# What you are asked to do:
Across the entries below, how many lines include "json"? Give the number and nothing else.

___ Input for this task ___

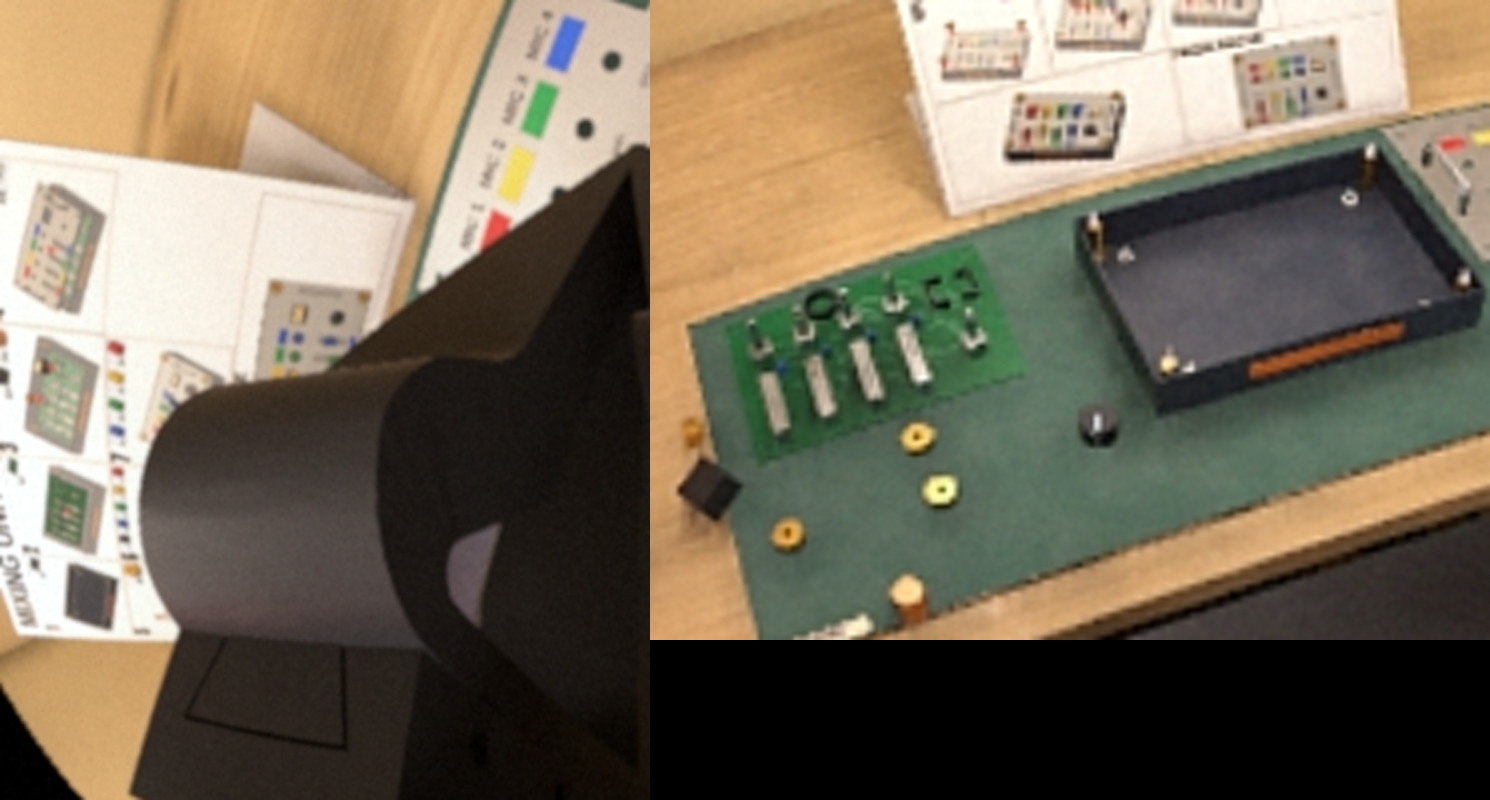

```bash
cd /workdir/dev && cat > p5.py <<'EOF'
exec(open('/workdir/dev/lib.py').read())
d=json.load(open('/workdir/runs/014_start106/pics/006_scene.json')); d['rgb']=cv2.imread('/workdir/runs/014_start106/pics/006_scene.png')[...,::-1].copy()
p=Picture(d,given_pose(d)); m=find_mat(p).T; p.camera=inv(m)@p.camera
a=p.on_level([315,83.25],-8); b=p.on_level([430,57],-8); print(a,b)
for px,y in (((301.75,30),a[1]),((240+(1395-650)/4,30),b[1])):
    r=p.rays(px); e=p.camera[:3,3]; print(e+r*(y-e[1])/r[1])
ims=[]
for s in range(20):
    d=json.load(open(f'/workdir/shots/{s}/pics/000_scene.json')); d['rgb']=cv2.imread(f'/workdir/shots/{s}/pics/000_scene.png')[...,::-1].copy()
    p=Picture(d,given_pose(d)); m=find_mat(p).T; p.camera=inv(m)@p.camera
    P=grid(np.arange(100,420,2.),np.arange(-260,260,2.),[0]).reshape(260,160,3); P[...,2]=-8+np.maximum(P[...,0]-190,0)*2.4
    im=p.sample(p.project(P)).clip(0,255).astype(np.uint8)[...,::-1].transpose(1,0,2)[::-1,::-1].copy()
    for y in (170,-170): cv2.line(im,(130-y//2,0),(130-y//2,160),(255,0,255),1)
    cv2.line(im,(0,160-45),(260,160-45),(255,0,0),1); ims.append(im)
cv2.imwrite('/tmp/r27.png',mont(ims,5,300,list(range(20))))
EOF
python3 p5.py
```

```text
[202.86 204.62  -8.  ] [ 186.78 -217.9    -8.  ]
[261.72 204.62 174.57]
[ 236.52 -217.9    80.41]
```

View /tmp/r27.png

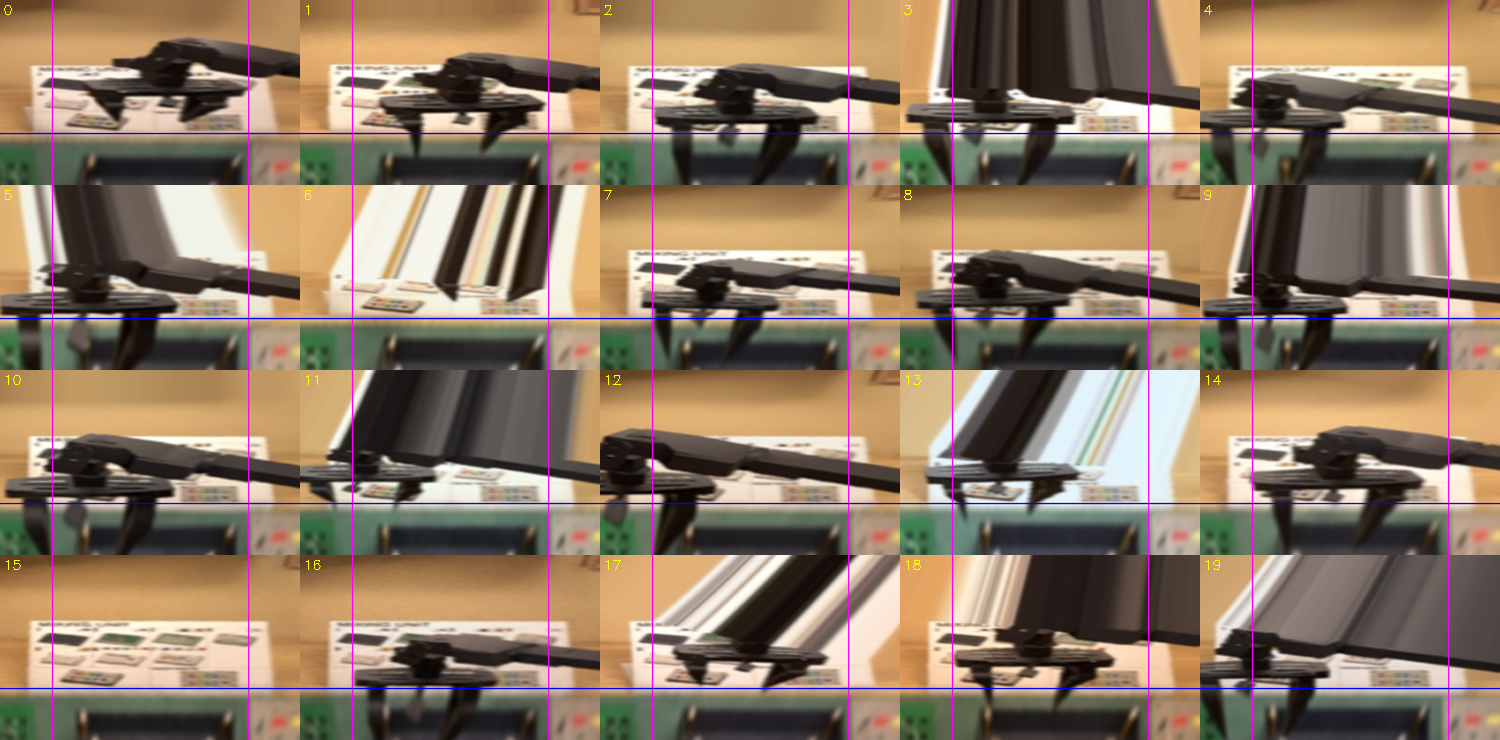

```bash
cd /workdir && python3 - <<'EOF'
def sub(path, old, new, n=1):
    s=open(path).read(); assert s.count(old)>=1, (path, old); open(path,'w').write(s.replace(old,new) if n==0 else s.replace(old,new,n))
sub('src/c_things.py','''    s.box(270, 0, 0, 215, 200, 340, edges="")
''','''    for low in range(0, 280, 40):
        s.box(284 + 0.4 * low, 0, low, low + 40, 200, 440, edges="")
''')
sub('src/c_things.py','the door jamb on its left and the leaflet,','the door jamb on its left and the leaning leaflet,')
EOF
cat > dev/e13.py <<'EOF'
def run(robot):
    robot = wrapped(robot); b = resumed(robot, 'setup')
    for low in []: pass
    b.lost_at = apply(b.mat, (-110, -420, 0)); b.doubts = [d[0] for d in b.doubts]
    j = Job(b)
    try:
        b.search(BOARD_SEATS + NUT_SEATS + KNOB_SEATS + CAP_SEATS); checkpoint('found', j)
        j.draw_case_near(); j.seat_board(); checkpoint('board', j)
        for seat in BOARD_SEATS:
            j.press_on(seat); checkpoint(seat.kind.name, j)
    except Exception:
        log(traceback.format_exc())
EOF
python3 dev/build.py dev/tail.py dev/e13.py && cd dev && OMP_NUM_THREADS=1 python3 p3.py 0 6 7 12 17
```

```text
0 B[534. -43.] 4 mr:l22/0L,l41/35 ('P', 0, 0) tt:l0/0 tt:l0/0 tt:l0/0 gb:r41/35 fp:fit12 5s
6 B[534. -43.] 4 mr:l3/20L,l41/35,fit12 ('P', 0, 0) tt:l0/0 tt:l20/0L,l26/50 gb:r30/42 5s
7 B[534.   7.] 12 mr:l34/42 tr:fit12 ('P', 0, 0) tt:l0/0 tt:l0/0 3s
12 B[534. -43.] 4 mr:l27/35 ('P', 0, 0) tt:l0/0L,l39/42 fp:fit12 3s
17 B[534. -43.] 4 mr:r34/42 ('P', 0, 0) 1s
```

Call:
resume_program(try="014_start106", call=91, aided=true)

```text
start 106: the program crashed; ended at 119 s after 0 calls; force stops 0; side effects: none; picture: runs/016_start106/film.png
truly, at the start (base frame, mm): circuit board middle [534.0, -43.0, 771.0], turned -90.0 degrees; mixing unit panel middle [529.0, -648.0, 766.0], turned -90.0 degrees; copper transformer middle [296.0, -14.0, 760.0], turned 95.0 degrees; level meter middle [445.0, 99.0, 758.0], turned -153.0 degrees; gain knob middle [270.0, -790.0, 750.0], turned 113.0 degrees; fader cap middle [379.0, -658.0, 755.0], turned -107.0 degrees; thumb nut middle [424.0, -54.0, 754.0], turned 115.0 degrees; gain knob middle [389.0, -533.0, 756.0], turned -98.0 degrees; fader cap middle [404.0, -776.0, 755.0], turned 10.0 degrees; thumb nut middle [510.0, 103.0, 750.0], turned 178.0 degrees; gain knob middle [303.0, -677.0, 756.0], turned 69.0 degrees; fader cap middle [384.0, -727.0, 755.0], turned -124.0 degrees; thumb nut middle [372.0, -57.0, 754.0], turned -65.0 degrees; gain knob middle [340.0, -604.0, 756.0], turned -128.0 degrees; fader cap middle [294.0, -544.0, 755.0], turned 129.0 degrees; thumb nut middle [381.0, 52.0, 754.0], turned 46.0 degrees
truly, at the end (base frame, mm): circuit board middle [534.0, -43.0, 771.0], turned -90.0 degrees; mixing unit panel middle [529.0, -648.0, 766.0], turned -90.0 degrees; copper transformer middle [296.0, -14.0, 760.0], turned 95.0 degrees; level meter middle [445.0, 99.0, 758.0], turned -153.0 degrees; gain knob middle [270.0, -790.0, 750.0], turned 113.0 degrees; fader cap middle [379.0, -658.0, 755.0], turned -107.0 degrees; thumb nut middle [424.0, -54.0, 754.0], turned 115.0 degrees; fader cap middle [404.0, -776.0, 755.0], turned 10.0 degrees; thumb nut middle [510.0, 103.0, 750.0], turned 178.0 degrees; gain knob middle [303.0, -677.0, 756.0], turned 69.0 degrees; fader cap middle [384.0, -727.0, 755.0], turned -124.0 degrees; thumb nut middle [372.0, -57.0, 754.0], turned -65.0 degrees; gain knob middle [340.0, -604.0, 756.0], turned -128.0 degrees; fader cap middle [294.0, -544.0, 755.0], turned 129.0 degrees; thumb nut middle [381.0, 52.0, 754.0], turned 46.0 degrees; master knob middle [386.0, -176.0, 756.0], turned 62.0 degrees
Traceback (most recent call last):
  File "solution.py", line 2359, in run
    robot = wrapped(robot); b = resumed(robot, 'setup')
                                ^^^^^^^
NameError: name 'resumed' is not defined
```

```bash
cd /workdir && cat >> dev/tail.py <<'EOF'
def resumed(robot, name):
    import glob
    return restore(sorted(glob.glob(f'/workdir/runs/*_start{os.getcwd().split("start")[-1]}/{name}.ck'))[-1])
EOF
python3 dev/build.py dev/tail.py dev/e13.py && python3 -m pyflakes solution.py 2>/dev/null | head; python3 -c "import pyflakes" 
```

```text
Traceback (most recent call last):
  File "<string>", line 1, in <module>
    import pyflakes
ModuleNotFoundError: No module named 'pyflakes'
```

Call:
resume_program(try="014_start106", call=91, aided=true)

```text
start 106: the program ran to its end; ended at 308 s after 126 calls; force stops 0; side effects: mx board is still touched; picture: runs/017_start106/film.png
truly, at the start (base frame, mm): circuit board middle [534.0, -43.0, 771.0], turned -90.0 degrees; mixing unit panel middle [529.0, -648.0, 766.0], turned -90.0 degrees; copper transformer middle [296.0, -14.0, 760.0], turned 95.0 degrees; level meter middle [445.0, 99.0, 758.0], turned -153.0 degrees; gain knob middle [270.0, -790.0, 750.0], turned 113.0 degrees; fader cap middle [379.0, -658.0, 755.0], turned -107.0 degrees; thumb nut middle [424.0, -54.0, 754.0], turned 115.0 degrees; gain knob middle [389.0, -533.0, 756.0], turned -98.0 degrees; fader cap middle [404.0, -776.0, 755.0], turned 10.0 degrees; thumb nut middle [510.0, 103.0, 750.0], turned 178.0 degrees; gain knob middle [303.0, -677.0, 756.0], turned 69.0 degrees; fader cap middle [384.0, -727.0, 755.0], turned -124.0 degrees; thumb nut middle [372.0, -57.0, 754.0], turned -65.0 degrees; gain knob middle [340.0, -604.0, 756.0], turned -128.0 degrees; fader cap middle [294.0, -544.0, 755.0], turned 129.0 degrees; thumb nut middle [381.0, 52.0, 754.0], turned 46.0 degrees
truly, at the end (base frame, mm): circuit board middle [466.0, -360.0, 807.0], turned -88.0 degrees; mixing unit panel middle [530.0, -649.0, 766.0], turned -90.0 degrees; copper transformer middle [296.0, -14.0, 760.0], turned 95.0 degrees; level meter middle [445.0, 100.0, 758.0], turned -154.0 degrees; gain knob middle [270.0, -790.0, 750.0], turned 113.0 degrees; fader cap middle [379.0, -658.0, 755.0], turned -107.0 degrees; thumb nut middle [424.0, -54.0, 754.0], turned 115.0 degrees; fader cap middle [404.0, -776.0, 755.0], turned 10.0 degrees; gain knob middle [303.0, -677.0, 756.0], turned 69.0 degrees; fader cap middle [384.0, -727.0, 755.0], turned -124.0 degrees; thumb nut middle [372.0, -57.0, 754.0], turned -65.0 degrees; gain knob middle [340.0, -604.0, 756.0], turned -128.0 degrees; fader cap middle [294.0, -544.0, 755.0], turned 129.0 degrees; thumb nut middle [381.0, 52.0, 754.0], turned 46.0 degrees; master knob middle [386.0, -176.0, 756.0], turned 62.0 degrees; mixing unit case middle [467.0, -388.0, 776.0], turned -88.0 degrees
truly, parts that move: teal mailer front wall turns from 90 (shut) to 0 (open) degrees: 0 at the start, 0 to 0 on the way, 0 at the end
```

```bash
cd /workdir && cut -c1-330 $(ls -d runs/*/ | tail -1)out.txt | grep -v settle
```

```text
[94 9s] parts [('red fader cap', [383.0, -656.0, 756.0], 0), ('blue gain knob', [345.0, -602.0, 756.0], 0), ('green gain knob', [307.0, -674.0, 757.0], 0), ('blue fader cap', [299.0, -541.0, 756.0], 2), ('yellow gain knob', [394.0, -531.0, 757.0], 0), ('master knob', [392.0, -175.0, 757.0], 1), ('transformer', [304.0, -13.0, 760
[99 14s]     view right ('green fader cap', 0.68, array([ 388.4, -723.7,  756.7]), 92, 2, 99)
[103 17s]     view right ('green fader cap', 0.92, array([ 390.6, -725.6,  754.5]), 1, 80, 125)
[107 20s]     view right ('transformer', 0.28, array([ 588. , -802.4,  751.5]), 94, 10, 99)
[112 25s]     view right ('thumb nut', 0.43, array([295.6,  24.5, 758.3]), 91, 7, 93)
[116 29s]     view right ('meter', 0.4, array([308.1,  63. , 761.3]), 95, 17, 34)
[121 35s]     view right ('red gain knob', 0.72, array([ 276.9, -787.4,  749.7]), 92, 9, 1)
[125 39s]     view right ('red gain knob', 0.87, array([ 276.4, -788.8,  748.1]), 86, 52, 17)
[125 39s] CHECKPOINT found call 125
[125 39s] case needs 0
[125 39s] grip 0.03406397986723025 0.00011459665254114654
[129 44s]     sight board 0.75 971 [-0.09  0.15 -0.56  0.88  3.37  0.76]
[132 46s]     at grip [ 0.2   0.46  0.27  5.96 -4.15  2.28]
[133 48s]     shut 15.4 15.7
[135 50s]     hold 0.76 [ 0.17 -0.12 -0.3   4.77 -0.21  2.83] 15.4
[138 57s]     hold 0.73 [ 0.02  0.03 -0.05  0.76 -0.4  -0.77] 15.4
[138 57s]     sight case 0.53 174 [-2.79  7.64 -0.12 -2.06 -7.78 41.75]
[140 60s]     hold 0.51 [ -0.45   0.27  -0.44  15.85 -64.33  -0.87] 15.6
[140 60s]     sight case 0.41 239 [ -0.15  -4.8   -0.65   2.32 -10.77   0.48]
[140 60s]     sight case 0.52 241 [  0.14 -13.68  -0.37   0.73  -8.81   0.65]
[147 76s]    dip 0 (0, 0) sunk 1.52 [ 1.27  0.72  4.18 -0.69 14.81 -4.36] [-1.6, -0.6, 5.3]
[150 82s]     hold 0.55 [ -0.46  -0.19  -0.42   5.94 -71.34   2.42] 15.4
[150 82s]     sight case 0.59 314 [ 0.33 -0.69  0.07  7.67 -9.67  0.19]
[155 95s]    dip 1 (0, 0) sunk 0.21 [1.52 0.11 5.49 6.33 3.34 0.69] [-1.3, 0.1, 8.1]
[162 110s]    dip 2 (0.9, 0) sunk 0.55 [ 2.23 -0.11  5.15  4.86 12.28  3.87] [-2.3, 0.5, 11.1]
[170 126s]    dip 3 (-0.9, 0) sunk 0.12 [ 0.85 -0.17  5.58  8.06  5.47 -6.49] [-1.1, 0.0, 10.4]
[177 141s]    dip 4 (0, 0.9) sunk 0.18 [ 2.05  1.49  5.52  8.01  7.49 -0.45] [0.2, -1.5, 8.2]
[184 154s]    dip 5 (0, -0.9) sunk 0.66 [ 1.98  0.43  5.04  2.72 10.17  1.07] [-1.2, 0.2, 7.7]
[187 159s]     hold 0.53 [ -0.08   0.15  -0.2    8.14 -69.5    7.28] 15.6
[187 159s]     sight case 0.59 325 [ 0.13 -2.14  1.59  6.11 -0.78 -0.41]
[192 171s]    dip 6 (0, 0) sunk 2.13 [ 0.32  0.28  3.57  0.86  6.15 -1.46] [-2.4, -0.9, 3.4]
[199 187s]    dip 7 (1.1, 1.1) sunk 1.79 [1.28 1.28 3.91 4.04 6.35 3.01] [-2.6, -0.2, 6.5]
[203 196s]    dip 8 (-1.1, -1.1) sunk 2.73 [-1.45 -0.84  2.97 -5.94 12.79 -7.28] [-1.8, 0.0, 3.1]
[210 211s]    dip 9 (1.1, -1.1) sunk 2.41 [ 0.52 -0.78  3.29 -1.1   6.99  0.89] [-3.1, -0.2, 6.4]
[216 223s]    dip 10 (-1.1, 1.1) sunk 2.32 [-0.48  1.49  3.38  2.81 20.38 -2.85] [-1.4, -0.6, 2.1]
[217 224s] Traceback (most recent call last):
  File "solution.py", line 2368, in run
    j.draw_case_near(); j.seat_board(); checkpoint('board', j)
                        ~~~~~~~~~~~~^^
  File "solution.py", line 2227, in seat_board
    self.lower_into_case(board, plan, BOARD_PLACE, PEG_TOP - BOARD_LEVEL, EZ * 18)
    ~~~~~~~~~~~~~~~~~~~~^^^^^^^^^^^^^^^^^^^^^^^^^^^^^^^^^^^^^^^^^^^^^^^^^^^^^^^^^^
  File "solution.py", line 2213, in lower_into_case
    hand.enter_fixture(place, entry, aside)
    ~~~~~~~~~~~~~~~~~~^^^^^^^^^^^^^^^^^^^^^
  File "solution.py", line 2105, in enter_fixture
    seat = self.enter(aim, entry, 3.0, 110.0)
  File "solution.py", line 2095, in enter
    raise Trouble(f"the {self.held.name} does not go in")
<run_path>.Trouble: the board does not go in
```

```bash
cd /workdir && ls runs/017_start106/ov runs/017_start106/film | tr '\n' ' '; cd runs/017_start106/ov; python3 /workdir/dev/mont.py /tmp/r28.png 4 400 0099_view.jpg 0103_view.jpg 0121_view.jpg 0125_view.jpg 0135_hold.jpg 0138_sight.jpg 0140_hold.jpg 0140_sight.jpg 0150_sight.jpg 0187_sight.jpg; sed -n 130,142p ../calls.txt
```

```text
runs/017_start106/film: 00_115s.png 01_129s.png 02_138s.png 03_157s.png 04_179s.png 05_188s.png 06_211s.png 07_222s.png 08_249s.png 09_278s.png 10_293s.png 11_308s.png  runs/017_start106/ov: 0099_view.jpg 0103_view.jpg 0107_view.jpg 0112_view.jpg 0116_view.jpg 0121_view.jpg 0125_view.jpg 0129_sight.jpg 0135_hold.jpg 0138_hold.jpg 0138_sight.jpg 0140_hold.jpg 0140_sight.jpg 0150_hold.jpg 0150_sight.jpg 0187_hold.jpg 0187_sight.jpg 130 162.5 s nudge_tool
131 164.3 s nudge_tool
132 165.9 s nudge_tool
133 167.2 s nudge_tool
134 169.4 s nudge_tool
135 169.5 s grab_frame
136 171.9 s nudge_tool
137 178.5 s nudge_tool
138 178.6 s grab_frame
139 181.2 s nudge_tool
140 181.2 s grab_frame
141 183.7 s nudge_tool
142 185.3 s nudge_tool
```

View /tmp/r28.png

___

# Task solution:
2